Every year, juvenile salmon smolts leave the lakes and streams of their birth for the open sea. Meanwhile, adult salmon return home to those exact same lakes and streams. How do salmon, and other animals, navigate thousands of miles with such precision? Researchers at Oregon State University have discovered a connection between the built-in compass of magnetic crystals in salmon noses.
What Is Magnetite?
Magnetite is a strongly magnetic iron ore. Most iron mines extract magnetite, which factories process into pure iron and steel. Likewise, animals have natural deposits of magnetite — from bacteria to human beings. Scientists believe that migratory bats, birds, and butterflies can detect the Earth’s magnetic field using magnetite in their bodies. They also believe magnetite is what helps young ocean-bound salmon return to their spawning grounds.

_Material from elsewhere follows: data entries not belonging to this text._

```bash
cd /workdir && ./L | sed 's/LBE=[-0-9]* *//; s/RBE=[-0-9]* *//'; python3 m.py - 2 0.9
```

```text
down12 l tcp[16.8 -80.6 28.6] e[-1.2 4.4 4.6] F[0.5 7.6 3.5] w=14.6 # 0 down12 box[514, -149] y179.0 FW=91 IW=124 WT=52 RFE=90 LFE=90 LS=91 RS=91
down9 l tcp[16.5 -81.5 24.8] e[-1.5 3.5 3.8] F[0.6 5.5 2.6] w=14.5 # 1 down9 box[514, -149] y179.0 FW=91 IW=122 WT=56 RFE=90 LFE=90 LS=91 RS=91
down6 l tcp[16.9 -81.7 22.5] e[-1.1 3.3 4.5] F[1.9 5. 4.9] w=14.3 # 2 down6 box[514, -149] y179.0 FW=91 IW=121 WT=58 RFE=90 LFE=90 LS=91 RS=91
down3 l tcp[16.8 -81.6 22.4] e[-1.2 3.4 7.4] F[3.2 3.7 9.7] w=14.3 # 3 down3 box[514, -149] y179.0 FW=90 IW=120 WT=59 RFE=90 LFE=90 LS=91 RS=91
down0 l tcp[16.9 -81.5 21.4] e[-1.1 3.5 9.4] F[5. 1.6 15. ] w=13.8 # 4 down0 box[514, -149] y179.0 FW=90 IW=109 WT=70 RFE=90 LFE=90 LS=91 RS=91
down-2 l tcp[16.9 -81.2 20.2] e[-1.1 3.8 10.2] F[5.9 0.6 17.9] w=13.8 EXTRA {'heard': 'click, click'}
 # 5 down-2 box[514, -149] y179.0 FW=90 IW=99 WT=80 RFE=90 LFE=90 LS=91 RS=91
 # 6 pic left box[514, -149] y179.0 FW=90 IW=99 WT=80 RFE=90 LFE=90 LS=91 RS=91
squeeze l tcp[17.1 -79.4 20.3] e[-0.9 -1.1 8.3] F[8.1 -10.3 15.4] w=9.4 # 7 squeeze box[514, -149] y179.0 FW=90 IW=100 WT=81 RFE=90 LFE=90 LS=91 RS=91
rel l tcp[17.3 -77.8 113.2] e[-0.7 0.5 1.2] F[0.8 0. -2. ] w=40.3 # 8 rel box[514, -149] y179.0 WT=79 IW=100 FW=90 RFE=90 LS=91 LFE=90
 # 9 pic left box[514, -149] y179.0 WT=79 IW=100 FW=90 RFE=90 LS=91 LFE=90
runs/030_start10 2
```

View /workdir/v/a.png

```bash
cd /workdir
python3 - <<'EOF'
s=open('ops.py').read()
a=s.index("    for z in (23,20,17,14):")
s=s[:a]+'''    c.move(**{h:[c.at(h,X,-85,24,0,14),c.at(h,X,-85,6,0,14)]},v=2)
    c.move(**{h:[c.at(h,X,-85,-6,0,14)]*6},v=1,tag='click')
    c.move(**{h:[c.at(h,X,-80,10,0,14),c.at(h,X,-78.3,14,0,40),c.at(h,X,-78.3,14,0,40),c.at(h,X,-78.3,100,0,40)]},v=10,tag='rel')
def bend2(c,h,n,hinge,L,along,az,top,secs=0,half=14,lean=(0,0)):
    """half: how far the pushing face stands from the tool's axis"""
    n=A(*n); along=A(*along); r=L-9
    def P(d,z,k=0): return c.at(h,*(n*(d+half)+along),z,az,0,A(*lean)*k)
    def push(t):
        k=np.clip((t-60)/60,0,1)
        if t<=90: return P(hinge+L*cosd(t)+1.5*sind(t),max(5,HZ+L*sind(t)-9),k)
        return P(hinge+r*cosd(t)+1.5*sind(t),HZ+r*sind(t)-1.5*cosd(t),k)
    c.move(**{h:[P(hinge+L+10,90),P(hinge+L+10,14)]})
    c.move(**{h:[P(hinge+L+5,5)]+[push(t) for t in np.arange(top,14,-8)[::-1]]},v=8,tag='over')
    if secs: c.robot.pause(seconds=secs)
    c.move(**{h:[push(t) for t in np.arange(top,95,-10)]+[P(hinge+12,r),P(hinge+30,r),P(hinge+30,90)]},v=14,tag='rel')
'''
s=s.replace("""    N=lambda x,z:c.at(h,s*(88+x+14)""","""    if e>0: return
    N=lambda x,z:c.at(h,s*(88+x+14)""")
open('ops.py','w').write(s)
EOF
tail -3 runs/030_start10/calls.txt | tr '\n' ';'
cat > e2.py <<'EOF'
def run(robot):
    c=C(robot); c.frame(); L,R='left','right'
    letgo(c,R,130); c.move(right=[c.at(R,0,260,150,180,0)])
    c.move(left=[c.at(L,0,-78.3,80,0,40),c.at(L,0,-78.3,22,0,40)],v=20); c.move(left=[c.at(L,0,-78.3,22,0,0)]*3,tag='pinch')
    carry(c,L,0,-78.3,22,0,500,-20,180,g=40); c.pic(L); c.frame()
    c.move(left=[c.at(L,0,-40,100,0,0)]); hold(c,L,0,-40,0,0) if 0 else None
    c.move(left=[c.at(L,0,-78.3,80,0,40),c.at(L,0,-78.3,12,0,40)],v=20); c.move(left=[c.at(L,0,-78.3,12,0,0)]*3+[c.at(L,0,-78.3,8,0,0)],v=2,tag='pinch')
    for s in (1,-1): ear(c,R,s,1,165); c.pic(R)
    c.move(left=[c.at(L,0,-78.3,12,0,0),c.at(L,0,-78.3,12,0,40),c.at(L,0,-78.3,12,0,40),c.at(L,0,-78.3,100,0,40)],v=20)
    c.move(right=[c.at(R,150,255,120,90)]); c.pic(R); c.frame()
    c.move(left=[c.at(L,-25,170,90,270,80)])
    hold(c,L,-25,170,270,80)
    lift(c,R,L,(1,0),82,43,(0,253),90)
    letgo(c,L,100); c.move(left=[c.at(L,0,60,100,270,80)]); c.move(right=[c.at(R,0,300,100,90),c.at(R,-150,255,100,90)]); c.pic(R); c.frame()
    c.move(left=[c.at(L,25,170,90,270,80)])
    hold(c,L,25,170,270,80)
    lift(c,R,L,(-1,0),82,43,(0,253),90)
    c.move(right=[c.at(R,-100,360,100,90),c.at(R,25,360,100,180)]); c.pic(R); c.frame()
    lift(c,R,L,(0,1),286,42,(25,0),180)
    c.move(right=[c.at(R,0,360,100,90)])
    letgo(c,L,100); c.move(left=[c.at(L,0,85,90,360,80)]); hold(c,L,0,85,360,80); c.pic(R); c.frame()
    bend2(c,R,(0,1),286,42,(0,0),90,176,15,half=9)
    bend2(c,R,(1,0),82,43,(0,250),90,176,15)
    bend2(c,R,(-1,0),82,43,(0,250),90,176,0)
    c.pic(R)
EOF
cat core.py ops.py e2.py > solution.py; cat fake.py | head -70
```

Why do our bodies contain magnetite? Scientists theorize that magnetite navigation systems may have developed in bacteria two billion years ago. As these microbes evolved into more complex organisms, the magnetite remained.
But if magnetite helps animals migrate, where can scientists find it in their bodies? At least in salmon, researchers believe they may have the answer.
Magnetite in Salmon Noses
In a paper published in Proceedings of the National Academy of Sciences, fisheries scientist Renee Bellinger reports magnetic material in the noses of salmon. The magnetite particles were so small and scarce, they’re very hard to detect. However, Bellinger’s research could lead the way to making these cells “glow really bright so we can find and understand receptor cells more easily.”
Bellinger began her research as a doctoral student at Oregon State University. She is now a research geneticist with the U.S. Geological Survey and affiliated with the University of Hawai’i, Hilo.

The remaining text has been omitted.